Chernobyl Radiation Testing
Chernobyl Radiation Testing. Image Credit: Creative Commons.

From Chernobyl’s Reactor to DARPA’s Lab to the International Space Station: How a Fungus Became a Pentagon Priority

Nearly 40 years ago, in April of 1986, the worst nuclear accident in history took place at the Chernobyl Nuclear Power Plant in what was then the Soviet Union, but is part of what’s now Ukraine

As described by the Nuclear Regulatory Commission, it happened on April 26, 1986, when “a sudden surge of power during a reactor systems test destroyed Unit 4 of the nuclear power station at Chernobyl, Ukraine, in the former Soviet Union. The accident and the fire that followed released massive amounts of radioactive material into the environment.”

At the site, 28 of the 600 workers died within months, and the radiation continued to pose problems for a long time to come. 

Chernobyl

US military officer testing a radioactive sample.

“The Chernobyl accident contaminated wide areas of Belarus, the Russian Federation, and Ukraine inhabited by millions of residents. Agencies such as the World Health Organization have been concerned about radiation exposure to people evacuated from these areas,” the NRC report said. 

The Chernobyl Exclusion Zone was established shortly after the accident. A new report, though, suggests that something surprising is going on at the Chernobyl site. 

Meet Cladosporium Sphaerospermum

According to Science Alert, a particular fungus has made an appearance in the Exclusion Zone. 

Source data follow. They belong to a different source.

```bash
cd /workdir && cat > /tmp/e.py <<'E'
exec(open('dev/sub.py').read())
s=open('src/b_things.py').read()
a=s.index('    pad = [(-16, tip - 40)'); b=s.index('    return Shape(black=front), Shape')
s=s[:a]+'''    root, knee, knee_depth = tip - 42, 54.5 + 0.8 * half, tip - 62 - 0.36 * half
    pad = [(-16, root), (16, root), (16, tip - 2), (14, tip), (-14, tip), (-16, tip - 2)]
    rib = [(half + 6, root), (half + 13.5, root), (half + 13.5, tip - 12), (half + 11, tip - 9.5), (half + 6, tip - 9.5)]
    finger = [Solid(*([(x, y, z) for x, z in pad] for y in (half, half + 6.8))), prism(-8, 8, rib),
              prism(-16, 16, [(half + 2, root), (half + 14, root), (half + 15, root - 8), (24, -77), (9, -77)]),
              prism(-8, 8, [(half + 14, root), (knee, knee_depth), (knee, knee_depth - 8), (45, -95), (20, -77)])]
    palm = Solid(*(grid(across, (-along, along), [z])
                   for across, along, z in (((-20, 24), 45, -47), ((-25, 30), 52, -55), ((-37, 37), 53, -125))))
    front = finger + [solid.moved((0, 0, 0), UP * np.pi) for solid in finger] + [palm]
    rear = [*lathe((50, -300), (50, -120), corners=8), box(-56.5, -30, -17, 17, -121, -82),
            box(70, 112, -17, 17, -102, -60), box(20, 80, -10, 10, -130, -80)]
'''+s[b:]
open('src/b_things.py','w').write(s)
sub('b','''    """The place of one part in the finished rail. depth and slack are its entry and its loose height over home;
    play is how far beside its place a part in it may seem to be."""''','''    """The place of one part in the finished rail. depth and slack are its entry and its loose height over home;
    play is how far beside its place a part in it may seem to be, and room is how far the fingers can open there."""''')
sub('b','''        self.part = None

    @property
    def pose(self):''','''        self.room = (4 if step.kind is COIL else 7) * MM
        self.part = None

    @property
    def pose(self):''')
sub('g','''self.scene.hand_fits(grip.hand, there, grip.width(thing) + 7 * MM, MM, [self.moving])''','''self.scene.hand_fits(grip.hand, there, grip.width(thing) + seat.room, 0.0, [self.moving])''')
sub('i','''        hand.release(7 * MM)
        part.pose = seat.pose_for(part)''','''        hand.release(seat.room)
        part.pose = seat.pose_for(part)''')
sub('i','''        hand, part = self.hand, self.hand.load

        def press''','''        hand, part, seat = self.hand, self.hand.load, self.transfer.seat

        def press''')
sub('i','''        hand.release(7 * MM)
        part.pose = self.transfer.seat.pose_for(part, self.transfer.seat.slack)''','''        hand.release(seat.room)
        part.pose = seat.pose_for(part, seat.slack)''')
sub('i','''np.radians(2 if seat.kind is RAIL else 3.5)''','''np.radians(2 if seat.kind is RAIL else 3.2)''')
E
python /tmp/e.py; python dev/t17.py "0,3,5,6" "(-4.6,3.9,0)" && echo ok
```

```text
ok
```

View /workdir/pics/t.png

“For one organism, at least, the ionizing radiation lingering inside the reactor’s surrounding structures may be an advantage,” the Science Alert story says. “There, clinging to the interior walls of one of the most radioactive buildings on Earth, scientists have found a strange black fungus curiously living its best life.”

The fungus is called Cladosporium sphaerospermum. And per the story, “some scientists think its dark pigment – melanin – may allow it to harness ionizing radiation through a process similar to the way plants harness light for photosynthesis. This proposed mechanism is even referred to as radiosynthesis.”

Cladosporium sphaerospermum was discovered in the 19th century, and the discovery at Chernobyl, per the BBC, is not a new one- a scientist named Nelli Zhdanova of the Ukrainian National Academy of Sciences first spotted it in 1997. Their study discovered 37 different species of fungi. Sphaerospermum, however, “dominated the samples,” Science Alert said. 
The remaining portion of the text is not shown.